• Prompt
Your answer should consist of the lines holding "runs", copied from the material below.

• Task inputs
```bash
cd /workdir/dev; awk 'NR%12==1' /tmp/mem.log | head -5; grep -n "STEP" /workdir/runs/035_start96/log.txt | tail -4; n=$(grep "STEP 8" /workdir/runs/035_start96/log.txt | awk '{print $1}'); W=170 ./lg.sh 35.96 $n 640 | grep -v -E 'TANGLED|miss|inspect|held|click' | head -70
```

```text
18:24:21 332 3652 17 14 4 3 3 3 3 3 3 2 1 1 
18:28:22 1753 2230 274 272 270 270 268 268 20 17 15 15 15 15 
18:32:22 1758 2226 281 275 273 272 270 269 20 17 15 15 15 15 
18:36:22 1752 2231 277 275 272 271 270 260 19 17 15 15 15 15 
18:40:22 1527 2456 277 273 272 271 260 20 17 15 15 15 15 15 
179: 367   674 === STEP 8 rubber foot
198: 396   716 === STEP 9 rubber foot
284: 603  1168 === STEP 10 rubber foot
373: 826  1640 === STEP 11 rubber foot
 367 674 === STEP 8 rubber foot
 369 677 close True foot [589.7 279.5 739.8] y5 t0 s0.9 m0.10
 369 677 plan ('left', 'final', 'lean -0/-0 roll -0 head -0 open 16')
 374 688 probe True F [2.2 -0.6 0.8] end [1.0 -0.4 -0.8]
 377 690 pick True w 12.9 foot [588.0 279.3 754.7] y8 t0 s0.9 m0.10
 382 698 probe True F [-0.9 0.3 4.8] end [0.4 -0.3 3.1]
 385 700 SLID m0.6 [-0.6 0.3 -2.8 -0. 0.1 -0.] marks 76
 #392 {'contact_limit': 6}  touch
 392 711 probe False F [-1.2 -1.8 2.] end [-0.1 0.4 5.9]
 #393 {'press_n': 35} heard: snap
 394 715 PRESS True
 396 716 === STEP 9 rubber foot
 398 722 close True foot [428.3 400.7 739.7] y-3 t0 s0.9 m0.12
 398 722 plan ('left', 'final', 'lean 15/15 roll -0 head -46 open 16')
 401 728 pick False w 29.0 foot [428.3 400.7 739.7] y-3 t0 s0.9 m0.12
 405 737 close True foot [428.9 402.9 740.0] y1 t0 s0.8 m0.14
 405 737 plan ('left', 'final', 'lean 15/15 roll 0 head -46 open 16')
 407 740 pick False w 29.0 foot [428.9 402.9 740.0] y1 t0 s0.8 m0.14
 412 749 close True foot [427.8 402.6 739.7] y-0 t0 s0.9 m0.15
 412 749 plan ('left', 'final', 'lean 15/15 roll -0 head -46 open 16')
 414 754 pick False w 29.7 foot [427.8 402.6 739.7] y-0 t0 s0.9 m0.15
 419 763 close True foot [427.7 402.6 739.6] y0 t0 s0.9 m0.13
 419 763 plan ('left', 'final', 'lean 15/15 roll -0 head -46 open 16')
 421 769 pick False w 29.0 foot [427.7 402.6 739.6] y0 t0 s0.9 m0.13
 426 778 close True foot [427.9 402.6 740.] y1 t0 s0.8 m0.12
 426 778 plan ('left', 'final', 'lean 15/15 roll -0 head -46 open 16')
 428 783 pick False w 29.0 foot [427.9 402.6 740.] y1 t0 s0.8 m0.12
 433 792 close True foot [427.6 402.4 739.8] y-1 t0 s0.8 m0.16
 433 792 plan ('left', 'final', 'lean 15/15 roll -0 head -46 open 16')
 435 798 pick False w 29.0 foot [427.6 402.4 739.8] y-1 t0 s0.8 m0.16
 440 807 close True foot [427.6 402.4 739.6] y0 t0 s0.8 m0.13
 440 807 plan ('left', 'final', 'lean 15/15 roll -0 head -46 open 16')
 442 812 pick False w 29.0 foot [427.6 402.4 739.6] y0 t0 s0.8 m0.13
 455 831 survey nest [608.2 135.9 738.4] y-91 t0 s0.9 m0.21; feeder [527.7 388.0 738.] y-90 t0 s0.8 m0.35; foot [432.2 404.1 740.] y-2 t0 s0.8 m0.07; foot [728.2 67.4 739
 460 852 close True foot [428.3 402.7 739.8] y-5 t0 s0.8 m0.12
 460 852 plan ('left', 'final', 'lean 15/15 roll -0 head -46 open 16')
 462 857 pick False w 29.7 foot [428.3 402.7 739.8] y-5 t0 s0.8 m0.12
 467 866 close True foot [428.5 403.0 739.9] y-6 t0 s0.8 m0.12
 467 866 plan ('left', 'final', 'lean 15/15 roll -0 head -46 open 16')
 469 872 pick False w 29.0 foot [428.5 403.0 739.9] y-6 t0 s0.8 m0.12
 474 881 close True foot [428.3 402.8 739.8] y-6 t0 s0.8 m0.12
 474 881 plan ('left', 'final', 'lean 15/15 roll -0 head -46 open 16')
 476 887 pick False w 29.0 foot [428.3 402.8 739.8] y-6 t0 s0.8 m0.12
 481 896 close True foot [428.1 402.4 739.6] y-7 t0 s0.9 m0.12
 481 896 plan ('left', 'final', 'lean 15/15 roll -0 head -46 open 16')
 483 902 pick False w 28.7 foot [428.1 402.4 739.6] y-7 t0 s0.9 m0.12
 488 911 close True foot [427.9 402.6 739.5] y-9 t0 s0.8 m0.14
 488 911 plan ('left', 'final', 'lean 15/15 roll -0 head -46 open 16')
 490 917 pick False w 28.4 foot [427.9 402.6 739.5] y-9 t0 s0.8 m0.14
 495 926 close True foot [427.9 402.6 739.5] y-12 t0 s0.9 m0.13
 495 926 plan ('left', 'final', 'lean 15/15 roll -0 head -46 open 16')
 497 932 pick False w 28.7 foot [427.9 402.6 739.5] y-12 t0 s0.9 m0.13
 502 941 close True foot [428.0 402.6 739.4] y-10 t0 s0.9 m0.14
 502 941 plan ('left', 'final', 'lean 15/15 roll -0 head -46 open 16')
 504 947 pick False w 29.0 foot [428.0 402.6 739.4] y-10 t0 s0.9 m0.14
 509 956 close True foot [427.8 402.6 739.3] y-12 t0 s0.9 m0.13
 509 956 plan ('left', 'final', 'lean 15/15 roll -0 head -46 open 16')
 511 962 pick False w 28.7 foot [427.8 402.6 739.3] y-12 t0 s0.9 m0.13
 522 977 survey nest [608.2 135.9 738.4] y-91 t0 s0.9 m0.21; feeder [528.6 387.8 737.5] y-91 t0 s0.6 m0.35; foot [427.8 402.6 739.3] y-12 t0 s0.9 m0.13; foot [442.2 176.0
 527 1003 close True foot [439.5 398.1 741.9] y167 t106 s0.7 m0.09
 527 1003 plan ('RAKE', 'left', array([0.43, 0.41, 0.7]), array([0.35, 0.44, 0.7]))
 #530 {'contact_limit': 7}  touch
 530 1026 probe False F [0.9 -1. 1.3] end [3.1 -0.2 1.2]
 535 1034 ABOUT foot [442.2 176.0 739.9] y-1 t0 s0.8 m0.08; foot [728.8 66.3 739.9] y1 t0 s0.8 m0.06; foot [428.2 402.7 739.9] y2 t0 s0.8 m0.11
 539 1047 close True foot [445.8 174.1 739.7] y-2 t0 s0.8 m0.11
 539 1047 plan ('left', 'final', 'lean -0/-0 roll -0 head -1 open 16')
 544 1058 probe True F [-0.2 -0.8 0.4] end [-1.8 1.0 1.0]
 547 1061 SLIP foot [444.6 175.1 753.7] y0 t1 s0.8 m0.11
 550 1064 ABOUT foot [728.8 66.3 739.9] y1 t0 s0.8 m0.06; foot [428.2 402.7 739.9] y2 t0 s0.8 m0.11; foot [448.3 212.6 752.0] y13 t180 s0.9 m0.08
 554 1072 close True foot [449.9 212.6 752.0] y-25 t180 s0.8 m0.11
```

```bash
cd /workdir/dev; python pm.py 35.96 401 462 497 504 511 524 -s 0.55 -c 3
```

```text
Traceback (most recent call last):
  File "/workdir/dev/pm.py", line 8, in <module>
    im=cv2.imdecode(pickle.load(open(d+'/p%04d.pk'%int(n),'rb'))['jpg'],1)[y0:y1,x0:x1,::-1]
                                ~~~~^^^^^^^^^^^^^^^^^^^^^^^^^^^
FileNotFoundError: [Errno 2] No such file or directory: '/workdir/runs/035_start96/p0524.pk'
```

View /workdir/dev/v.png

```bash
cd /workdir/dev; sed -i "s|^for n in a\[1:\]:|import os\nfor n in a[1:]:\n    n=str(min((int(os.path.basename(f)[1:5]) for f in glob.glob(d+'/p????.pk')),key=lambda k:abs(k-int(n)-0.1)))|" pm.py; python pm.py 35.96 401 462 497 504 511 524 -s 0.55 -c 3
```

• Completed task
cd /workdir/dev; awk 'NR%12==1' /tmp/mem.log | head -5; grep -n "STEP" /workdir/runs/035_start96/log.txt | tail -4; n=$(grep "STEP 8" /workdir/runs/035_start96/log.txt | awk '{print $1}'); W=170 ./lg.sh 35.96 $n 640 | grep -v -E 'TANGLED|miss|inspect|held|click' | head -70
FileNotFoundError: [Errno 2] No such file or directory: '/workdir/runs/035_start96/p0524.pk'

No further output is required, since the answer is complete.